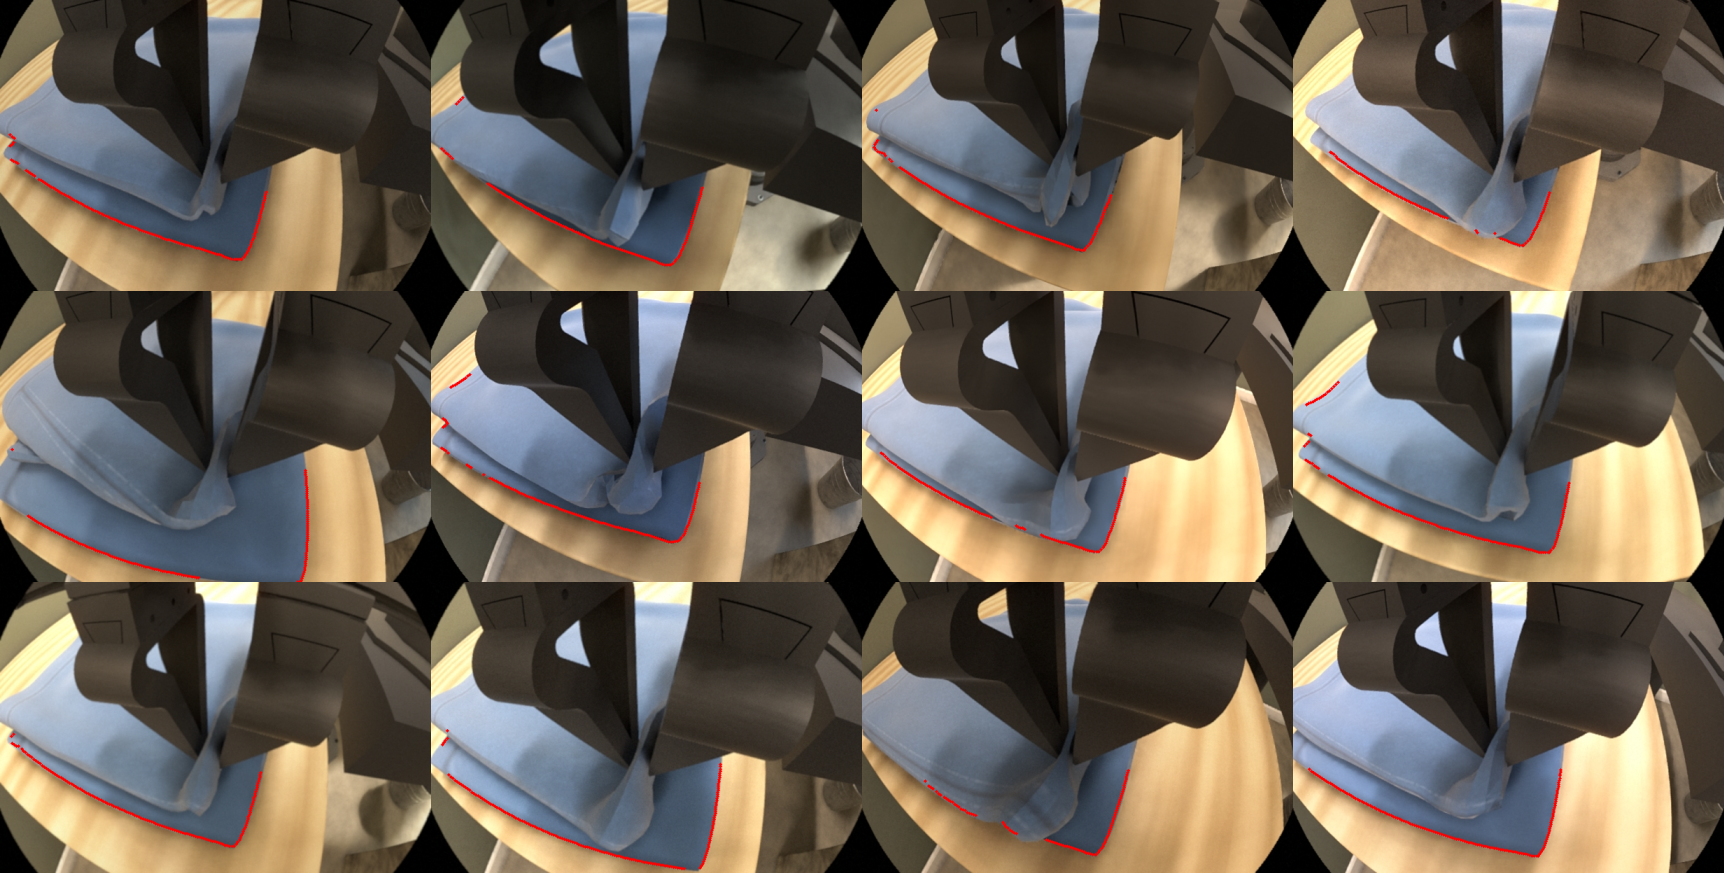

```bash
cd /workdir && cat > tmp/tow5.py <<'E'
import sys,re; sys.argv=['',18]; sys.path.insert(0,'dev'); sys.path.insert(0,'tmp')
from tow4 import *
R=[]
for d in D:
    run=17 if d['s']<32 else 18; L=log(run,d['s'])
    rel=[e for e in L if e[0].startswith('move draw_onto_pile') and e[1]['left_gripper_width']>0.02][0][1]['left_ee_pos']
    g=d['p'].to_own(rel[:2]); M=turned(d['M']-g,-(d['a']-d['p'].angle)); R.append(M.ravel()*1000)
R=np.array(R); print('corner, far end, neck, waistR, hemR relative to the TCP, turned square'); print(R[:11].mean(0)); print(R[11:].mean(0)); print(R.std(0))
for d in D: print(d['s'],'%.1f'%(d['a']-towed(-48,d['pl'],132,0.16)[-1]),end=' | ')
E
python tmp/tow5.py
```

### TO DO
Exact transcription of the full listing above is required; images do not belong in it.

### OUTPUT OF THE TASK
```bash
cd /workdir && cat > tmp/tow5.py <<'E'
import sys,re; sys.argv=['',18]; sys.path.insert(0,'dev'); sys.path.insert(0,'tmp')
from tow4 import *
R=[]
for d in D:
    run=17 if d['s']<32 else 18; L=log(run,d['s'])
    rel=[e for e in L if e[0].startswith('move draw_onto_pile') and e[1]['left_gripper_width']>0.02][0][1]['left_ee_pos']
    g=d['p'].to_own(rel[:2]); M=turned(d['M']-g,-(d['a']-d['p'].angle)); R.append(M.ravel()*1000)
R=np.array(R); print('corner, far end, neck, waistR, hemR relative to the TCP, turned square'); print(R[:11].mean(0)); print(R[11:].mean(0)); print(R.std(0))
for d in D: print(d['s'],'%.1f'%(d['a']-towed(-48,d['pl'],132,0.16)[-1]),end=' | ')
E
python tmp/tow5.py
```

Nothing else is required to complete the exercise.